17. “World Trade Center” (2006)
Considering Stone’s reputation as a political firebrand, high was the anticipation and also the trepidation for his take on the then-still-recent events of 9/11. But following hot on the heels of Paul Greengrass‘ terrific “United 93,” the biggest surprise was how conventional a melodrama Stone’s film proved to be. He clearly needed to play nice after the tanking of “Alexander,” but no one was expecting anything close to the Lifetime movie-of-the-week that “World Trade Center” turned out to be.

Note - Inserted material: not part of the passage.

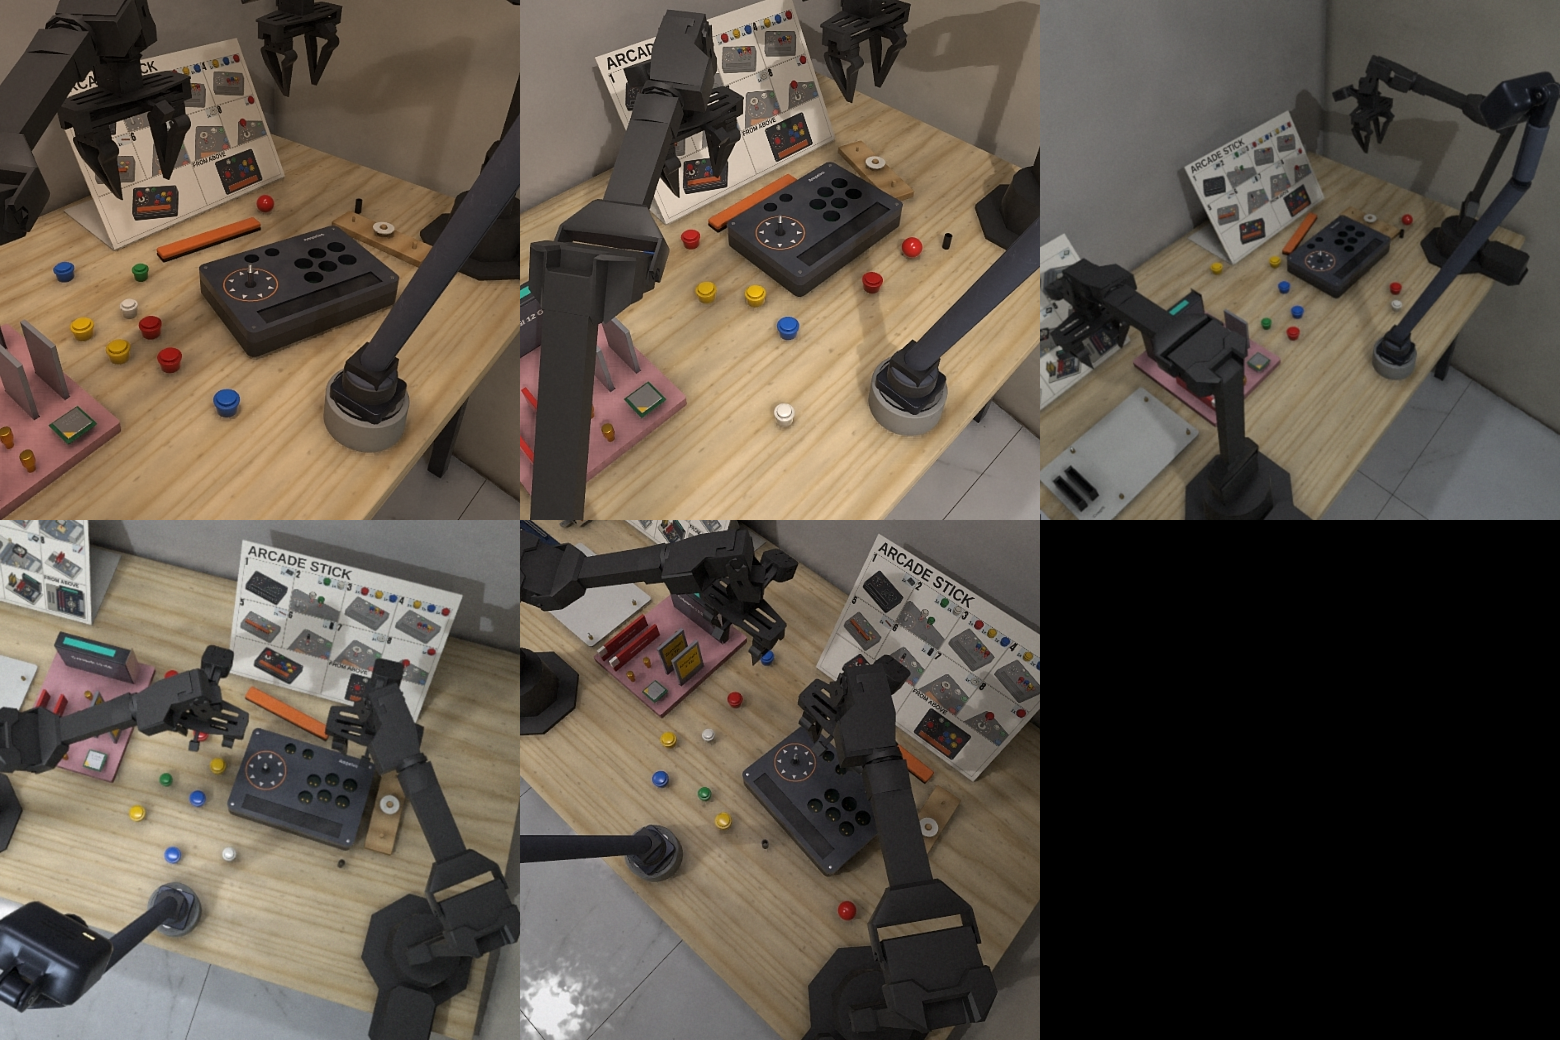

It’s not without its moments: the attack itself is well staged, and few directors are as adept at gruff male bonding, which makes up much of the second half of the film. But it still comes across as a somewhat dishonest piece of work, taking a tragic day and mining a happy ending from it. And the political subtexts are a little disturbing (Michael Shannon‘s character, who later served in Iraq, declaring that “they’re going to need some good men out there to avenge this”), the filmmaking unsubtle —witness the soft focus flashbacks from Nicolas Cage‘s character— and Stone’s total inability to depict women as three dimensional individuals is glaring in the short shrift given to Maria Bello and Maggie Gyllenhaal as stricken spouses.

The Hand

16. “The Hand” (1981)
Really only comparable to Stone’s debut within his catalogue (and it does represent a significant improvement on “Seizure”), the supremely cheesy “The Hand” is probably most notable now for the always good value Michael Caine provides in one of his most obviously beach house/tax return-inspired roles: he plays a comic book illustrator pursued (even cross-country!) by his own severed hand which he loses in a freak accident. Stone’s filmmaking craft may have improved a great deal since “Seizure,” but it’s sadly put to work sustaining a ridiculous premise that even sees frequent use of perspective camerawork —from the perspective of a crawling malevolent severed hand! The unconvincing prosthetic is devoid of anything but the rubberiest terror, and though there are a lot of “it was only the cat”-style efforts at jump-scares, few of them really land. The film is also deeply misogynistic, seeing as, however reluctantly, we’re supposed to relate to the maimed man’s deep, inchoate anger (which often feels like the filmmaker’s own) at his neglected and dissatisfied wife (Andrea Marcovicco), and at a world that doesn’t appreciate him as he believes he deserves. Still, Caine’s commitment, especially at the climax as he “Strangelove’s” himself, is a sight to behold.